The implant worked regardless if she attempted to speak or if she just mouthed the sentences silently (she preferred the latter, as it required less energy).

Analyzing T12’s neural signals, the team found that certain regions of the brain retained neural signaling patterns to encode for vowels and other phonemes. In other words, even after years of speech paralysis, the brain still maintains a “detailed articulatory code”—that is, a dictionary of phonemes embedded inside neural signals—that can be decoded using brain implants.

Speak Your Mind

The study builds upon many others that use a brain implant to restore speech, often decades after severe injuries or slowly-spreading paralysis from neurodegenerative disorders. The hardware is well known: the Blackrock microelectrode array, consisting of 64 channels to listen in on the brain’s electrical signals.

What’s different is how it operates; that is, how the software transforms noisy neural chatter into cohesive meanings or intentions. Previous models mostly relied on decoding data directly obtained from neural recordings from the brain.

Here, the team tapped into a new resource: language models, or AI algorithms similar to the autocomplete function now widely available for Gmail or texting. The technological tag-team is especially promising with the rise of GPT-3 and other emerging large language models. Excellent at generating speech patterns from simple prompts, the tech—when combined with the patient’s own neural signals—could potentially “autocomplete” their thoughts without the need for hours of training.

The prospect, while alluring, comes with a side of caution. GPT-3 and similar AI models can generate convincing speech on their own based on previous training data. For a person with paralysis who’s unable to speak, we would need guardrails as the AI generates what the person is trying to say.

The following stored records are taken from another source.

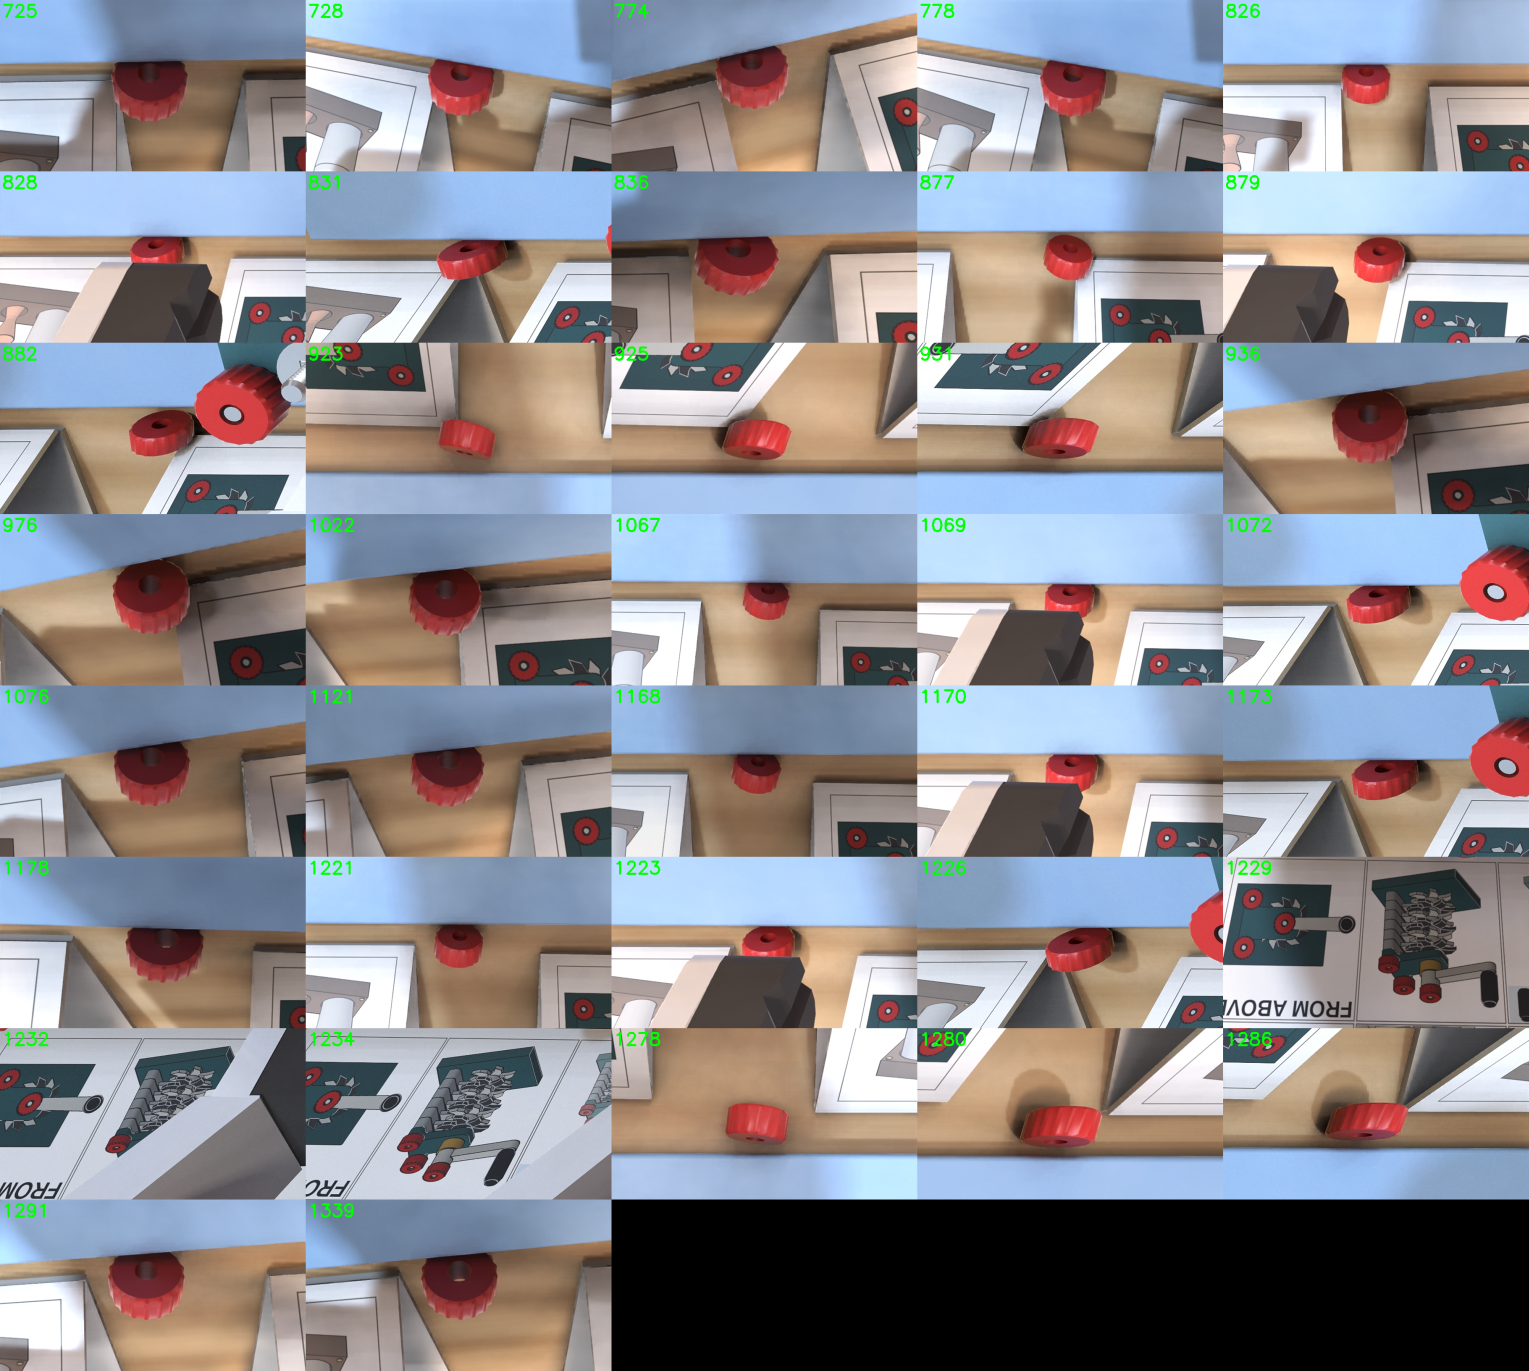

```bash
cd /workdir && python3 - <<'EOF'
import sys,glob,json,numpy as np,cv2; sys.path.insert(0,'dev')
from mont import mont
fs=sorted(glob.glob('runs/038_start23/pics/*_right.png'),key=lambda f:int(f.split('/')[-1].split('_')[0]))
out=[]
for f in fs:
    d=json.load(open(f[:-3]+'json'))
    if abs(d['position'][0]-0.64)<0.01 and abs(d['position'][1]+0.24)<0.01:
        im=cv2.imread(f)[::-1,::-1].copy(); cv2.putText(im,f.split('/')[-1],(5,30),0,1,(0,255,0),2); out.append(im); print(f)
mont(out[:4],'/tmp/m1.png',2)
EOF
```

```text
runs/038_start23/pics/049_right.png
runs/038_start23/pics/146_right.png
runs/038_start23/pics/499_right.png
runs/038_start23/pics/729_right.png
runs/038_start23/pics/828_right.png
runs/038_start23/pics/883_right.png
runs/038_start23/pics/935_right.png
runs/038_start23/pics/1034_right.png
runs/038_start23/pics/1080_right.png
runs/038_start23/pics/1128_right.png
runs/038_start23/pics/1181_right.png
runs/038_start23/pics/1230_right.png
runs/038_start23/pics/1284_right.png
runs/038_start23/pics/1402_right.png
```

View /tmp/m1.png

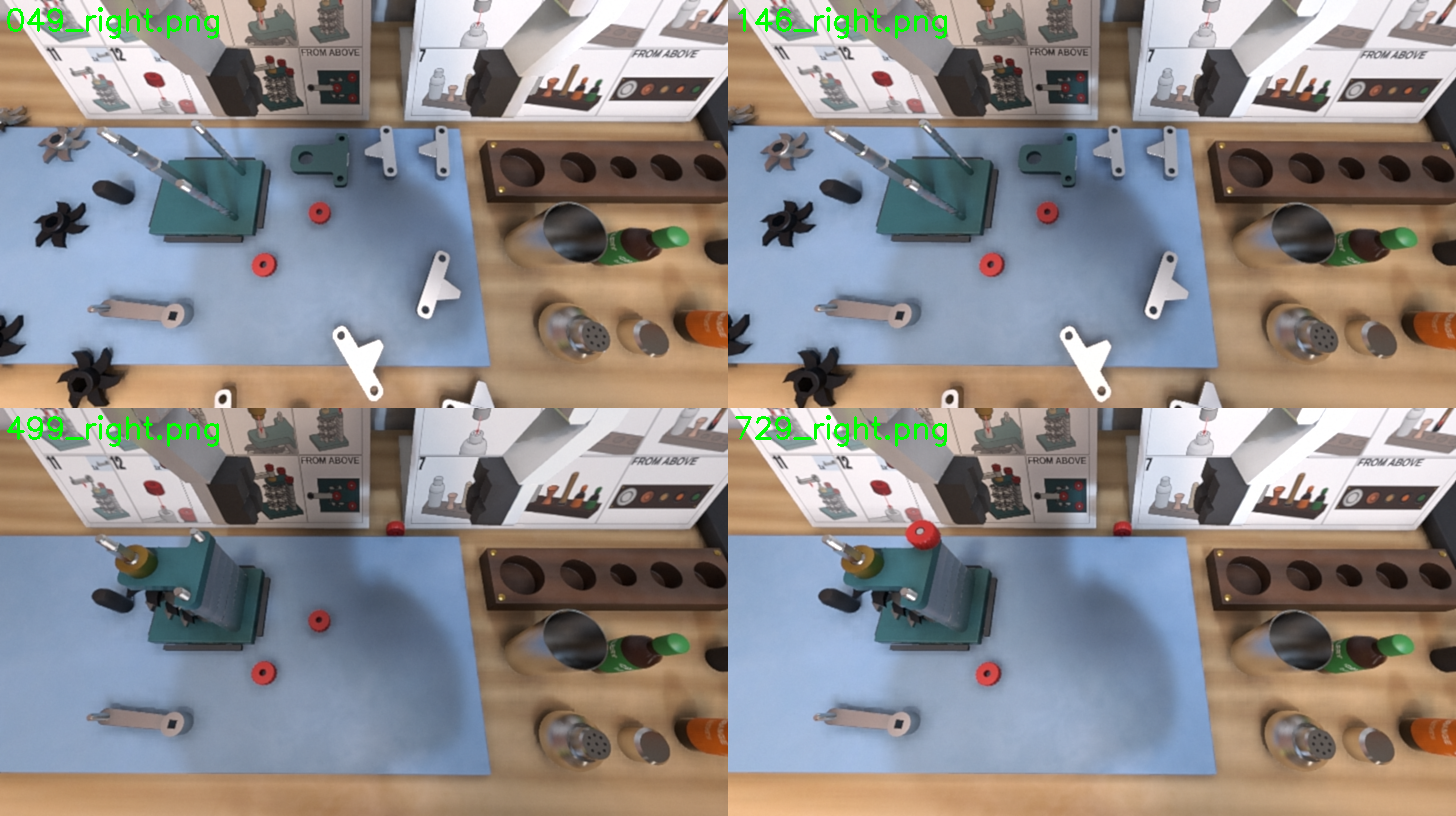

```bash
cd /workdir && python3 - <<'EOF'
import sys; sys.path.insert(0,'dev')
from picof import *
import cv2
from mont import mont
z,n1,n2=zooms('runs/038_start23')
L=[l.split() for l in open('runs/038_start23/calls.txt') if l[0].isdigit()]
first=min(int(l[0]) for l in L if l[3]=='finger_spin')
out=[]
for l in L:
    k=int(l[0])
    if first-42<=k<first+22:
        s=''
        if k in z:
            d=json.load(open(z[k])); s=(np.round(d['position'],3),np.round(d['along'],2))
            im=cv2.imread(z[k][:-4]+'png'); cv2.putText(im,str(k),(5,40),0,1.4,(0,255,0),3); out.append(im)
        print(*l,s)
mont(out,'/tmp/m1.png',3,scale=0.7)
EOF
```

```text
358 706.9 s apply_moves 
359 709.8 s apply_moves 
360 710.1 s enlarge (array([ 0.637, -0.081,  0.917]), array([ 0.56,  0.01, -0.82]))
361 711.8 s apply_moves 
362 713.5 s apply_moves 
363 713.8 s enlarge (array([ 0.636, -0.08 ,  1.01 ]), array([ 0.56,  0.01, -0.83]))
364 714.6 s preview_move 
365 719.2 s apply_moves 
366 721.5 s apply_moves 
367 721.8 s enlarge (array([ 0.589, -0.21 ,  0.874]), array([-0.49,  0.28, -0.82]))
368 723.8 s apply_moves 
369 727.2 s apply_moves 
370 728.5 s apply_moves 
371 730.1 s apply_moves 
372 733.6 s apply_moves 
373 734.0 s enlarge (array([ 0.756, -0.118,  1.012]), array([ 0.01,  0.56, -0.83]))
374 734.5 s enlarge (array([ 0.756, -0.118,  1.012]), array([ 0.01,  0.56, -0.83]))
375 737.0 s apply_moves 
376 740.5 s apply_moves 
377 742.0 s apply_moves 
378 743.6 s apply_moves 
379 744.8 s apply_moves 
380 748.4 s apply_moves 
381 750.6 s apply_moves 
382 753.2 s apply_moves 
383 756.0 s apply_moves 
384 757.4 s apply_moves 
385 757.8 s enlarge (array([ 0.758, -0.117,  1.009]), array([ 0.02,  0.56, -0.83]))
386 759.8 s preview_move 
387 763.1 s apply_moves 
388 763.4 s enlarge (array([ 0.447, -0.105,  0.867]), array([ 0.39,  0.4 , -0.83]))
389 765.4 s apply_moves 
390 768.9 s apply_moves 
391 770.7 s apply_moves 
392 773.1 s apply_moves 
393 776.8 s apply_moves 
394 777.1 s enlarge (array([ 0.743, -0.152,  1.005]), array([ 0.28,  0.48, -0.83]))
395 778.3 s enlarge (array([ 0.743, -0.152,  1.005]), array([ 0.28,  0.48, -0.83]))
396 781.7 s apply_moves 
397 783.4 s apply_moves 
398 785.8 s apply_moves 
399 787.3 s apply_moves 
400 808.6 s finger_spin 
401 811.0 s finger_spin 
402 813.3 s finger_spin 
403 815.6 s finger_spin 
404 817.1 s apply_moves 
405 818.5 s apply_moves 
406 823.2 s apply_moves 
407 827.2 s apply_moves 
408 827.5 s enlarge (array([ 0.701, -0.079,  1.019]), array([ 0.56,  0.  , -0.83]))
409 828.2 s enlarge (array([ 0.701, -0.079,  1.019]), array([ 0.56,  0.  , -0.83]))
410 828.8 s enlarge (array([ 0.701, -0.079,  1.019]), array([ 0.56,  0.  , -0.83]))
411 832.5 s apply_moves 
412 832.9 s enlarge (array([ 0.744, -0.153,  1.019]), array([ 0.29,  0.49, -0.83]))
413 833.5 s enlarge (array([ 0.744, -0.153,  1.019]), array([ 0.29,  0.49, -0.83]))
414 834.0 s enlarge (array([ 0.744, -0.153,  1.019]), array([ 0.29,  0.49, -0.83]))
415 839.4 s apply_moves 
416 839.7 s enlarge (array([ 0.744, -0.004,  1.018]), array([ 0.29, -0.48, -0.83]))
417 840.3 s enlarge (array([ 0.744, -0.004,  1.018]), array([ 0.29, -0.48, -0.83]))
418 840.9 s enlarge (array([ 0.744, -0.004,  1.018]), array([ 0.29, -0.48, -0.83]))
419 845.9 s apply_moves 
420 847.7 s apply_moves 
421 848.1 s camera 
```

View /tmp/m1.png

The authors agree that, for now, their work is a proof of concept. While promising, it’s “not yet a complete, clinically viable system,” for decoding speech. For one, they said, we need to train the decoder with less time and make it more flexible, letting it adapt to ever-changing brain activity. For another, the error rate of roughly 24 percent is far too high for everyday use—although increasing the number of implant channels could boost accuracy.

But for now, it moves us closer to the ultimate goal of “restoring rapid communications to people with paralysis who can no longer speak,” the authors said.